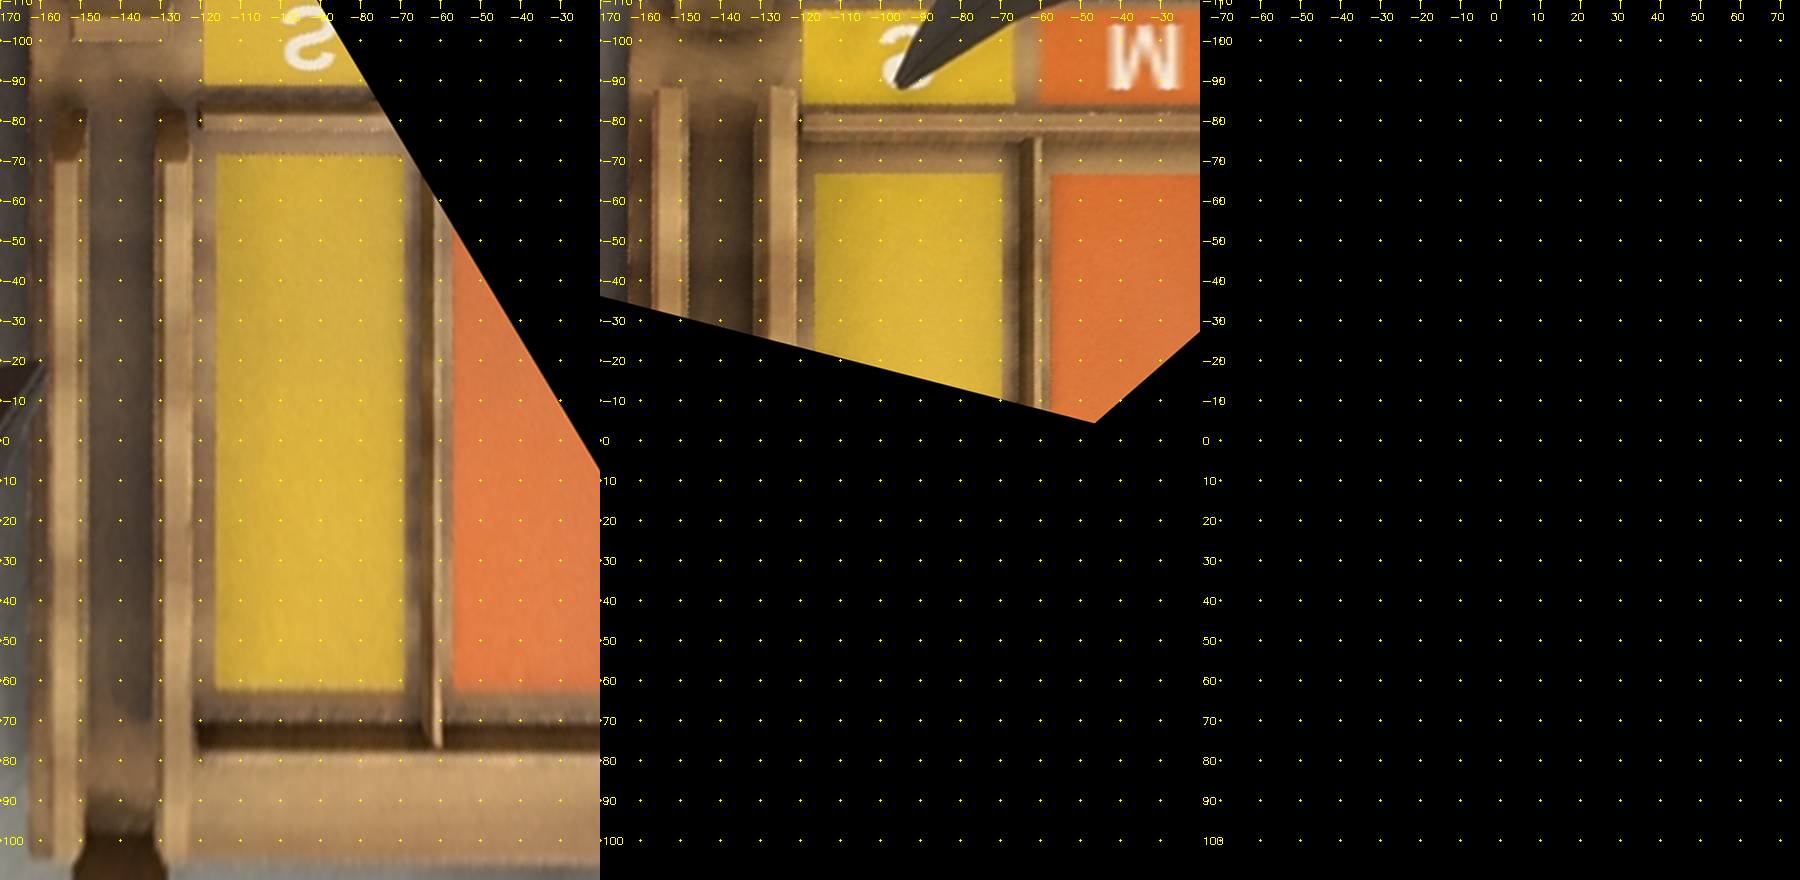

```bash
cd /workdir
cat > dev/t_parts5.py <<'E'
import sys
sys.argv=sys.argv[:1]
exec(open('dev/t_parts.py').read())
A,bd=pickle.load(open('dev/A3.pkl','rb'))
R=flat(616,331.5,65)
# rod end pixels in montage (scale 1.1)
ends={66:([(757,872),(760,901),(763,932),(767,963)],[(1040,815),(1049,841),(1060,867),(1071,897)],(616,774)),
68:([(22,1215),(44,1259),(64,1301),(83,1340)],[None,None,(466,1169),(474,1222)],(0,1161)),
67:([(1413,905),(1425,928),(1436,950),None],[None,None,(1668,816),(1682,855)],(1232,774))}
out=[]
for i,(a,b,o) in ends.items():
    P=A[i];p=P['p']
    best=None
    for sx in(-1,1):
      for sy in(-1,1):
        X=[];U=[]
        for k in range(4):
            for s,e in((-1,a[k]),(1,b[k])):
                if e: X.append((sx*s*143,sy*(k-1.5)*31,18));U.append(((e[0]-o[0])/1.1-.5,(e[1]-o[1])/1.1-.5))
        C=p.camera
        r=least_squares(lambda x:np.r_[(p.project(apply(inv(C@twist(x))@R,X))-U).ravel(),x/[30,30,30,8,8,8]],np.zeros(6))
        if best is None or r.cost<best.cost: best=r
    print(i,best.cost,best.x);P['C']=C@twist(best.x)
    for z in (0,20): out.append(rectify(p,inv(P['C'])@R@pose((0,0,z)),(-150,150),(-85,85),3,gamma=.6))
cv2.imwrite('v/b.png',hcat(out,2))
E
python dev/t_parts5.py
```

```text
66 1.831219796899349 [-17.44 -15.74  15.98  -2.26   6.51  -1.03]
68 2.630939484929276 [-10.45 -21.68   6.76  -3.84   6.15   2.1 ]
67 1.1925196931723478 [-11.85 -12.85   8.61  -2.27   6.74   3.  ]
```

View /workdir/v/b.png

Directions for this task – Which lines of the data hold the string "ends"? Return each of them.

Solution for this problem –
ends={66:([(757,872),(760,901),(763,932),(767,963)],[(1040,815),(1049,841),(1060,867),(1071,897)],(616,774)),
for i,(a,b,o) in ends.items():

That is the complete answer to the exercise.